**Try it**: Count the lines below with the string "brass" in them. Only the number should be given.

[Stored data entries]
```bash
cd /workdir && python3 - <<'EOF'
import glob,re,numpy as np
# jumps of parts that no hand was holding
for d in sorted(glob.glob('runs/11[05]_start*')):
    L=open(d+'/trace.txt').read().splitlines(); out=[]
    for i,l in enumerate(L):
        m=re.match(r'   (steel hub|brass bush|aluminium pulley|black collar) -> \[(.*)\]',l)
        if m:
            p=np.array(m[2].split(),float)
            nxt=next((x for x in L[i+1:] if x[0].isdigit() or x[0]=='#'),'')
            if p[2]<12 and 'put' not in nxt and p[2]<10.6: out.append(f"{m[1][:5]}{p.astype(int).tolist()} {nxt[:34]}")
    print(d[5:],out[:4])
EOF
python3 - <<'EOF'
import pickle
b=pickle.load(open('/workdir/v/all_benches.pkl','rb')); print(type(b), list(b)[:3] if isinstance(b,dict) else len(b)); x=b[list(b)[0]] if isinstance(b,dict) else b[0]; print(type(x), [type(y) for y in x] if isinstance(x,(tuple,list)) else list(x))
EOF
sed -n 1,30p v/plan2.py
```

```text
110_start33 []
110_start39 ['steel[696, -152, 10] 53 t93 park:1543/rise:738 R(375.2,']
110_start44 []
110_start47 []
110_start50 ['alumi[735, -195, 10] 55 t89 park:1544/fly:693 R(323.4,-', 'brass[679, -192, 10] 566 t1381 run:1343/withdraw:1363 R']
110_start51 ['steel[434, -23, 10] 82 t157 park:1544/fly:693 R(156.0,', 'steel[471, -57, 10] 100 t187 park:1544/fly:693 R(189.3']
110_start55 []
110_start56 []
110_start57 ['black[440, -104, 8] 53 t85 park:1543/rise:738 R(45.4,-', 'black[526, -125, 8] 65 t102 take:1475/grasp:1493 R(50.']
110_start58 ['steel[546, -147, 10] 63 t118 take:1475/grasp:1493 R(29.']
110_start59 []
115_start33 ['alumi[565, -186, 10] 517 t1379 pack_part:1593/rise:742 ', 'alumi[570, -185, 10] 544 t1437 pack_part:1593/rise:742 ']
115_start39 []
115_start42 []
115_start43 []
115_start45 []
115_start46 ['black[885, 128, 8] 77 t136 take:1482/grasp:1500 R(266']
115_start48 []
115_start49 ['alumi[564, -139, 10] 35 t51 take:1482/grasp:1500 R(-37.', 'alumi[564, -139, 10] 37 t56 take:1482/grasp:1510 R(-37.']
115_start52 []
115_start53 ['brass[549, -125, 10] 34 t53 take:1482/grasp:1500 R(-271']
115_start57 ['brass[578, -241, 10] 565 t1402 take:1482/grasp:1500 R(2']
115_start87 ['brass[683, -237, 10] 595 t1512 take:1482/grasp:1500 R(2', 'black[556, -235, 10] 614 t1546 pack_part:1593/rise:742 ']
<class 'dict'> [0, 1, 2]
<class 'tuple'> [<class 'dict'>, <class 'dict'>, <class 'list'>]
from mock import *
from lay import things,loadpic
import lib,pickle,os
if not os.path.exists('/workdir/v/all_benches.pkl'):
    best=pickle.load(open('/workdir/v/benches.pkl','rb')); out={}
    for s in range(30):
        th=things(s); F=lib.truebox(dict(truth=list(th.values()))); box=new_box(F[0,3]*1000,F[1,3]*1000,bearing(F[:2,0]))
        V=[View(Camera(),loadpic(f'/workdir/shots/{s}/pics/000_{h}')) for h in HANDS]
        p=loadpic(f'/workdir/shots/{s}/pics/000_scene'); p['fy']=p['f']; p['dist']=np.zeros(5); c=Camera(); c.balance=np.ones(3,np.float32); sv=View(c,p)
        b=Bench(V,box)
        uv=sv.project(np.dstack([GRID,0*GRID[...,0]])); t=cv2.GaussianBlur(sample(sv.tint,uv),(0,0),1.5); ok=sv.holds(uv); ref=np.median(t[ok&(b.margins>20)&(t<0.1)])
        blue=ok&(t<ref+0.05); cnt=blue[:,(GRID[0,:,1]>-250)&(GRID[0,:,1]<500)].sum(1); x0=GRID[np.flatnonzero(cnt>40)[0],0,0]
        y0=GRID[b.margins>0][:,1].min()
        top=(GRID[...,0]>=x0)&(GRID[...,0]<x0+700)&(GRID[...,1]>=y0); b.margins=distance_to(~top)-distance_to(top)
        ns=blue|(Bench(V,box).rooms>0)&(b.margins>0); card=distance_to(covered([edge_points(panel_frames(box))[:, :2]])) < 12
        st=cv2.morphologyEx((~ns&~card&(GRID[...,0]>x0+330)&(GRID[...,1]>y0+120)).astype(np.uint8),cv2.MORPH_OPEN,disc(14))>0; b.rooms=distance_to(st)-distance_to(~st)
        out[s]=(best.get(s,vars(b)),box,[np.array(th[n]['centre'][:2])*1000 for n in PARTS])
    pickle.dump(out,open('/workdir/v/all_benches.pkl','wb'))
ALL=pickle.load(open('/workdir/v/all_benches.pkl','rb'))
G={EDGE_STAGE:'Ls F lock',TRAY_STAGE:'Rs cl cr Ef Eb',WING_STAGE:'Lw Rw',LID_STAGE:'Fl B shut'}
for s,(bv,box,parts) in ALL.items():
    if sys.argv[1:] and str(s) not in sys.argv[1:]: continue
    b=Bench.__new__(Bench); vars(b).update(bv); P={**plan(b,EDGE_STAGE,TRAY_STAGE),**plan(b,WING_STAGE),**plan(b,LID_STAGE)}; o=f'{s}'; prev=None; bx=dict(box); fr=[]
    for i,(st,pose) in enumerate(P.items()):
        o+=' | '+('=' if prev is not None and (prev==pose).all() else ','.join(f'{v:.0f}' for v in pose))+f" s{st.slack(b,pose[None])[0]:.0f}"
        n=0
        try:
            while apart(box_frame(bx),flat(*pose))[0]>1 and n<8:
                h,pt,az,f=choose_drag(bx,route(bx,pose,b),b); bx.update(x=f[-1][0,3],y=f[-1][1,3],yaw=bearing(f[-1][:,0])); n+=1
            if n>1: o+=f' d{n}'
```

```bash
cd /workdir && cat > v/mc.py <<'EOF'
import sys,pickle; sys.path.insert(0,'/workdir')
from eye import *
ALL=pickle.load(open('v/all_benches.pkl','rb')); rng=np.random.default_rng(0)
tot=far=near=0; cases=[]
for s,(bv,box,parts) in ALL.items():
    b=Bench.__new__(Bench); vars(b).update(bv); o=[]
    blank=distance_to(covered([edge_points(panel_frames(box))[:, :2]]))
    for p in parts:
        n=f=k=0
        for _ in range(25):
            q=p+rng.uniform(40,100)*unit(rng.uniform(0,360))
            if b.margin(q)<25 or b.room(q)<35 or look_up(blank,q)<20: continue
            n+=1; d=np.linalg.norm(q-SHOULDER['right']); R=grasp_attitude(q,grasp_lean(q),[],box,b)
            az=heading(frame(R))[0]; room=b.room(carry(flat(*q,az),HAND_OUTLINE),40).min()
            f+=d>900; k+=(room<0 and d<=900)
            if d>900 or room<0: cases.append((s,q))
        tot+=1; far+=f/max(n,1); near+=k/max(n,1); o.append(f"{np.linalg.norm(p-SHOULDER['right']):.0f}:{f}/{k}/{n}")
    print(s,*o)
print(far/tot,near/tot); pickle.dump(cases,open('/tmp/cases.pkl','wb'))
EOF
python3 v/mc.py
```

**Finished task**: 5